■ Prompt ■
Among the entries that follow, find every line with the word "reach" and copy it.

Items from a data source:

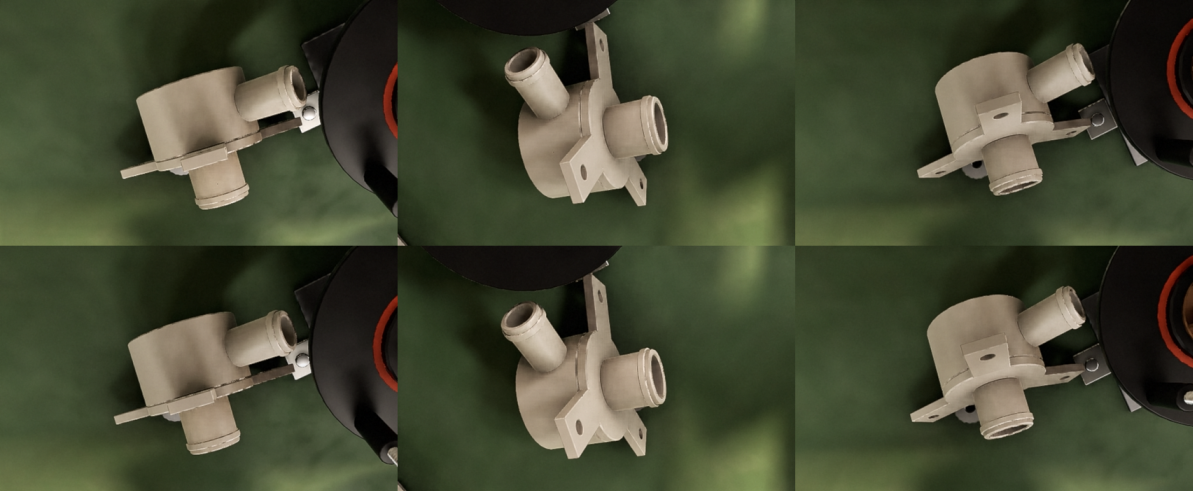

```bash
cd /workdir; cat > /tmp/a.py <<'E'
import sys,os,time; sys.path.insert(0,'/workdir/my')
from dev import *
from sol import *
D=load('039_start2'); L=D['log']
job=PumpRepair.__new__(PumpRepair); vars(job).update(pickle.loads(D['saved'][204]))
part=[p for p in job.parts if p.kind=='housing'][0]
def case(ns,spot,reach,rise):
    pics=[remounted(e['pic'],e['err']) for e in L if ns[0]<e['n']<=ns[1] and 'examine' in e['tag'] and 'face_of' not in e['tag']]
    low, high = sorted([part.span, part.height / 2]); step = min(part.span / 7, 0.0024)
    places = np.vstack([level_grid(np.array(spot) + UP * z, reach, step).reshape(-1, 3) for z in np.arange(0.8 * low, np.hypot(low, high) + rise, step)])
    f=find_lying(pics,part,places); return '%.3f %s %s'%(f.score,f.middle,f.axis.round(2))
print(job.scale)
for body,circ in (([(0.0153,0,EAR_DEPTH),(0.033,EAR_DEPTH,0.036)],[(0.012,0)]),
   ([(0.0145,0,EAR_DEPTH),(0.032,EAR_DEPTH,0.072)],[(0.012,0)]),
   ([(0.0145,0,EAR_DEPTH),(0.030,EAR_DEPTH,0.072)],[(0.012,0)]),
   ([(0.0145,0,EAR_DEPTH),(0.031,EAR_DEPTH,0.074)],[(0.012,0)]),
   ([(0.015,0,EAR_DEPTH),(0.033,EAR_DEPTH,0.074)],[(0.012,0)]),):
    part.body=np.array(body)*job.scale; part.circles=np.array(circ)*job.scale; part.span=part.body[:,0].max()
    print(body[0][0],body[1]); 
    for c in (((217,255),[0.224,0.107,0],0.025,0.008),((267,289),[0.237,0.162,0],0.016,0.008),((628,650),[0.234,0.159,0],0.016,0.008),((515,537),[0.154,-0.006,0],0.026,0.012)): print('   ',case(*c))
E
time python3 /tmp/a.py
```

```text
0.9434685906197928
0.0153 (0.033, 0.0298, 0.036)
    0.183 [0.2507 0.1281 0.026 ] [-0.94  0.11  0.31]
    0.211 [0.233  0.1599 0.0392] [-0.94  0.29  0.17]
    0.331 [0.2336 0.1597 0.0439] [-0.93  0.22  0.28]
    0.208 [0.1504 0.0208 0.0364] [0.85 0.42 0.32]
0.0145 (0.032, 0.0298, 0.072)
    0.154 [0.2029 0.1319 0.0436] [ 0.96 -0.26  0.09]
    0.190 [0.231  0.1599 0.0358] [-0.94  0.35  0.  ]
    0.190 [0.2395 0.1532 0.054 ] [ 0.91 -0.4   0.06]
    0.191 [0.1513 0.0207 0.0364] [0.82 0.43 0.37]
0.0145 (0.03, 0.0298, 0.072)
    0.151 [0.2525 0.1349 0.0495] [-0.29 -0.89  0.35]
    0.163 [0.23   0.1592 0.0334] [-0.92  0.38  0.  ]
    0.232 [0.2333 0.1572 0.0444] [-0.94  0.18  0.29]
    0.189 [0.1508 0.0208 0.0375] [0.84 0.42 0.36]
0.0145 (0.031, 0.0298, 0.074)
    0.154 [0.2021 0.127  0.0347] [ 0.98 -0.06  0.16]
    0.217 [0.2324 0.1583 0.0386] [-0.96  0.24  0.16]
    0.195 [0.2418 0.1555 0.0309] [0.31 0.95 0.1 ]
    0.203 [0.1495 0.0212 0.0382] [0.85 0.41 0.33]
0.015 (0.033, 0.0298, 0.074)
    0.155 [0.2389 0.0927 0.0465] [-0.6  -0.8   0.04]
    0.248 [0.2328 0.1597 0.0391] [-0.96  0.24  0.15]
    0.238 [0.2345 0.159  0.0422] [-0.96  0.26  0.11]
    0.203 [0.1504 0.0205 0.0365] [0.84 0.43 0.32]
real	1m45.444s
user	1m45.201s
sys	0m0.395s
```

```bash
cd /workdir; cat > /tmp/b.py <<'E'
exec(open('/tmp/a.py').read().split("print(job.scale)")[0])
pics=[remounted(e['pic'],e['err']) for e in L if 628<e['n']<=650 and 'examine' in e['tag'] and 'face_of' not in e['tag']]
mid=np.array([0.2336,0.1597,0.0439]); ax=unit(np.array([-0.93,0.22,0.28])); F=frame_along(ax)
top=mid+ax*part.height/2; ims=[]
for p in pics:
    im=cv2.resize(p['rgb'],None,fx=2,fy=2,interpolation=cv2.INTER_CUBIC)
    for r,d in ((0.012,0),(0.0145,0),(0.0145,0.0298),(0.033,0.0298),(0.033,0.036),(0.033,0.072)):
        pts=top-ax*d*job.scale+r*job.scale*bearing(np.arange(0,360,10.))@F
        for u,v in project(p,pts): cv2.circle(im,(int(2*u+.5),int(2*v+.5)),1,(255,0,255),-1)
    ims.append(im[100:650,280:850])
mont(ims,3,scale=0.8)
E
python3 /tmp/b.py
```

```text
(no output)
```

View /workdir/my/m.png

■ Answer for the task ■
def case(ns,spot,reach,rise):
    places = np.vstack([level_grid(np.array(spot) + UP * z, reach, step).reshape(-1, 3) for z in np.arange(0.8 * low, np.hypot(low, high) + rise, step)])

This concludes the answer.